13 projects tagged "Web Framework"
Elefant is a full-featured, but refreshingly simple CMS and PHP Web framework. It features an intuitive, streamlined admin interface, a tightly integrated WYSIWYG editor, dynamically embeddable content objects for building dynamic Web sites without touching code, and an extremely fast, secure, and flexible framework for add-ons and themes. The core CMS includes page editing, a blogging engine, site navigation, file and user management, automatic version control, a tool for translators and multilingual site management, and an in-browser theme/layout editor. It is also extensively documented and has a small but friendly and active developer community.
JWt (Java Web Toolkit) is a library for developing accessible and interactive Web applications with an API that is widget-centric and inspired by desktop GUI APIs. To the developer, it offers abstraction of Web-specific implementation details, including graceful degradation. Under the hood, the library uses the latest techniques when available to handle events and update the user interface.
Genit is a framework that builds a static Web site, which does not require a server side programming language or database. Generated sites consist only of XHTML code (plus CSS and media). It runs from the command line, is based on XML, and is designed to be simple, readable, and minimalist.
HTMLSplicer is a toolkit that provides methods to compose complex HTML documents from simpler HTML documents, called templates. It can be used to generate servlet responses in Java Web applications, without adopting a full-fledged presentation layer framework like JSP, JSF, Apache Wicket, or GWT.
Ultimix is a framework for developing Web-based applications (CMS, portals, ERPs, etc.) It includes multi-language support, permits management, an MVC mini framework, package structure, a template engine, a Javascript library, a simple GUI library, a caching system, and CAPTCHA.

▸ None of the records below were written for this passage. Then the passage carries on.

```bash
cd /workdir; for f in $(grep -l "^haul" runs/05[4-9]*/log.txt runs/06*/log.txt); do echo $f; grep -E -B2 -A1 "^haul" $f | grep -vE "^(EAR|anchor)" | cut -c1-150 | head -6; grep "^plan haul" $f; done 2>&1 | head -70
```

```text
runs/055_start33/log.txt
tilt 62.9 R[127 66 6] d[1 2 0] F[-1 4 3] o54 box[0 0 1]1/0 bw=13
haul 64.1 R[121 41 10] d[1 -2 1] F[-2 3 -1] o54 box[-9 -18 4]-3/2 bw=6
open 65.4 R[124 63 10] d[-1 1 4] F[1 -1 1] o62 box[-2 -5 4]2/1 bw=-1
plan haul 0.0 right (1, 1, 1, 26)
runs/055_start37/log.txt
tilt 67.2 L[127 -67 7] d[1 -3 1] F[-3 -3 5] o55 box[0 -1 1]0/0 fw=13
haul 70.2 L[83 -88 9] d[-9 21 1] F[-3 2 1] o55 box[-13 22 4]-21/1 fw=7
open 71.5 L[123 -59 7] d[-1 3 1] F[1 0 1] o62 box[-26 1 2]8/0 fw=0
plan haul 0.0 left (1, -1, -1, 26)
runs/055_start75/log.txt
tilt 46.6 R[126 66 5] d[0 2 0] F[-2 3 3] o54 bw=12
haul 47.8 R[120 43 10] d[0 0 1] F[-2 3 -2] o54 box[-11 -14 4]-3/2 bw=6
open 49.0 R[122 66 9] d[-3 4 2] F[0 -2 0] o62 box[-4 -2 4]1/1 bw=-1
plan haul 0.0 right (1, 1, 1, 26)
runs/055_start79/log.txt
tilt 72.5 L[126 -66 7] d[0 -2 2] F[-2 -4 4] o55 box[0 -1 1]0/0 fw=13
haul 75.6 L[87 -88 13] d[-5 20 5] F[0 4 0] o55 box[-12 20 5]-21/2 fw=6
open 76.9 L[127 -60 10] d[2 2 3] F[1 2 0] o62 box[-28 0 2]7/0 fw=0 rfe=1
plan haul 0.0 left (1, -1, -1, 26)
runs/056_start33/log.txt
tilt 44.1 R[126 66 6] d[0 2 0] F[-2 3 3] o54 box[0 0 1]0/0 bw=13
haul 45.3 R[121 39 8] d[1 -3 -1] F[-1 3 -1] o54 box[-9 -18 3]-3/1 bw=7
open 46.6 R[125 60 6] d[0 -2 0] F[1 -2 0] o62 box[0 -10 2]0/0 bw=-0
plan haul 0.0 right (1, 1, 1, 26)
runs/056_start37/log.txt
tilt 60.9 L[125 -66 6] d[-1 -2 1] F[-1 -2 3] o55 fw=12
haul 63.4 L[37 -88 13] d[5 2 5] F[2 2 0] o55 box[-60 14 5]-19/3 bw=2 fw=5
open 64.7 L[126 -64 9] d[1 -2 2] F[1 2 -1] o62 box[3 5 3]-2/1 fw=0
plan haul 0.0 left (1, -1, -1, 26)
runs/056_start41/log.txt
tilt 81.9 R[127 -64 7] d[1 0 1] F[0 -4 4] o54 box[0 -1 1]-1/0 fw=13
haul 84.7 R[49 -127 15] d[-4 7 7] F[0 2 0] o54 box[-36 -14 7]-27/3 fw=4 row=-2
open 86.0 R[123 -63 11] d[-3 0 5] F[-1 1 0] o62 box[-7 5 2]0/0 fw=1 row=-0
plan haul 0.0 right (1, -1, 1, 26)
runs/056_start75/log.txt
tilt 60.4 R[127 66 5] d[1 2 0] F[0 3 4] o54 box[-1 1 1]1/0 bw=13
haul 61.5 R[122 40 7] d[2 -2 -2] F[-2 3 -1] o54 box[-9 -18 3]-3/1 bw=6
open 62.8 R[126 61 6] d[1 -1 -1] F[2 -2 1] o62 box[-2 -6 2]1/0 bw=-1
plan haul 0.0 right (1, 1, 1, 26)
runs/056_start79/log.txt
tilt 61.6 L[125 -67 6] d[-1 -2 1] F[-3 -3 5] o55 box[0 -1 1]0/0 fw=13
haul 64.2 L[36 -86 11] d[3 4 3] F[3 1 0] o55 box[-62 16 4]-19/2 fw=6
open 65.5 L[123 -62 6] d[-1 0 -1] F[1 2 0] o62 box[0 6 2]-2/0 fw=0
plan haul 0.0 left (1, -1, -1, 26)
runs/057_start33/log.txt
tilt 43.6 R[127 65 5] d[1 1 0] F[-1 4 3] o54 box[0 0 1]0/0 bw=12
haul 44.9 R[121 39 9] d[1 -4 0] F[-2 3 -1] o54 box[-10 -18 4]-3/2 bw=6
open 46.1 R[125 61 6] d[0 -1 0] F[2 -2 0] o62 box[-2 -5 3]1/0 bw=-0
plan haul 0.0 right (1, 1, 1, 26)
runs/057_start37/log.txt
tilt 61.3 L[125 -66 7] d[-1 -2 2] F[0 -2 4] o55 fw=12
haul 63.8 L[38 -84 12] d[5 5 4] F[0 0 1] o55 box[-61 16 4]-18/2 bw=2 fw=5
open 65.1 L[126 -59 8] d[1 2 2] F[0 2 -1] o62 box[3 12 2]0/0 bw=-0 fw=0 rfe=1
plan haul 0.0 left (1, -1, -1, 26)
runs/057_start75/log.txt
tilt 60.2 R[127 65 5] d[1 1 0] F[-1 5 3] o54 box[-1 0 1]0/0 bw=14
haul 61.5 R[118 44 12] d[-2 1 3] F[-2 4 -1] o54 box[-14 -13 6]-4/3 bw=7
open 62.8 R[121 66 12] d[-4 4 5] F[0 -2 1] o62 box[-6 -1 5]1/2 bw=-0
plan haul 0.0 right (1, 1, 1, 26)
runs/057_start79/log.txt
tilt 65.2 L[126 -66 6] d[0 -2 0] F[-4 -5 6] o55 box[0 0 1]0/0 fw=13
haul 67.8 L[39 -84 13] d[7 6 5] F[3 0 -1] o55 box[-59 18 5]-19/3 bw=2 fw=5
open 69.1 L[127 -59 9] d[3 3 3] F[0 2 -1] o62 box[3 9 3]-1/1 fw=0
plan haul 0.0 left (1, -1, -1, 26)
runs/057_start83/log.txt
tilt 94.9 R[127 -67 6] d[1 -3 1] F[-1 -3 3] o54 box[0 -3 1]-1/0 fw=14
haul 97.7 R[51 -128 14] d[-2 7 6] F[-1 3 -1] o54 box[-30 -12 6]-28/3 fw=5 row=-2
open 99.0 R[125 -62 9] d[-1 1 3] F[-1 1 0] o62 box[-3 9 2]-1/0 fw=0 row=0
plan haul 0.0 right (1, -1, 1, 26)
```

nCombo allows developers to build fast, rich, data-driven applications based on Node.js. It uses HTTP for file delivery and the WebSocket protocol for data communication, and has an innovative architecture that allows you to call server-side functions from JavaScript on the client. Server-side functions can return multiple times at various intervals and thereby provide streams of data to clients. The use of a number of popular existing technologies minimizes the learning curve. It also includes the ability to embed JavaScript files in a tree-like structure and add custom middleware much like in other Node.js frameworks, session management, and global data management that lets you store data to share between all sessions/clients: the server can emit events and you can specify which clients will be notified using unique session IDs.
Mojolicious is "Duct Tape For The HTML5 Web". It is powerful with no dependencies out of the box with RESTful routes, plugins, Perl-ish templates, session management, signed cookies, a testing framework, a static file server, I18N, first class Unicode support, and much more. It has a very clean, portable, and object oriented pure Perl API without any hidden magic and no requirements besides Perl 5.10.1. It has a full stack HTTP 1.1 and WebSocket client/server implementation with TLS, Bonjour, IDNA, Comet (long polling), chunking, and multipart support. It has a built-in async I/O Web server supporting EV pluggable event queue, Unix domain sockets, and hot deployment, perfect for embedding. Automatic CGI, FastCGI, and PSGI detection for any deployment situation. It has a JSON and XML/HTML5 parser with an advanced CSS3 selector support. The code is based upon years of experience developing Catalyst.
Werc is a minimalistic RESTful Web application framework and content management system. It follows the Unix "tool philosophy" and it is designed to be fast, simple, convenient, and easily extensible. It handles both small and big sites and has a flexible system for user and group permissions. All data is stored in plain text files that can be easily manipulated with standard tools, without using any databases or other external dependencies. Existing applications include a blogging engine with RSS/Atom feeds, a wiki system that can easily integrate pre-existing documents (can be enabled for any directory tree), and others.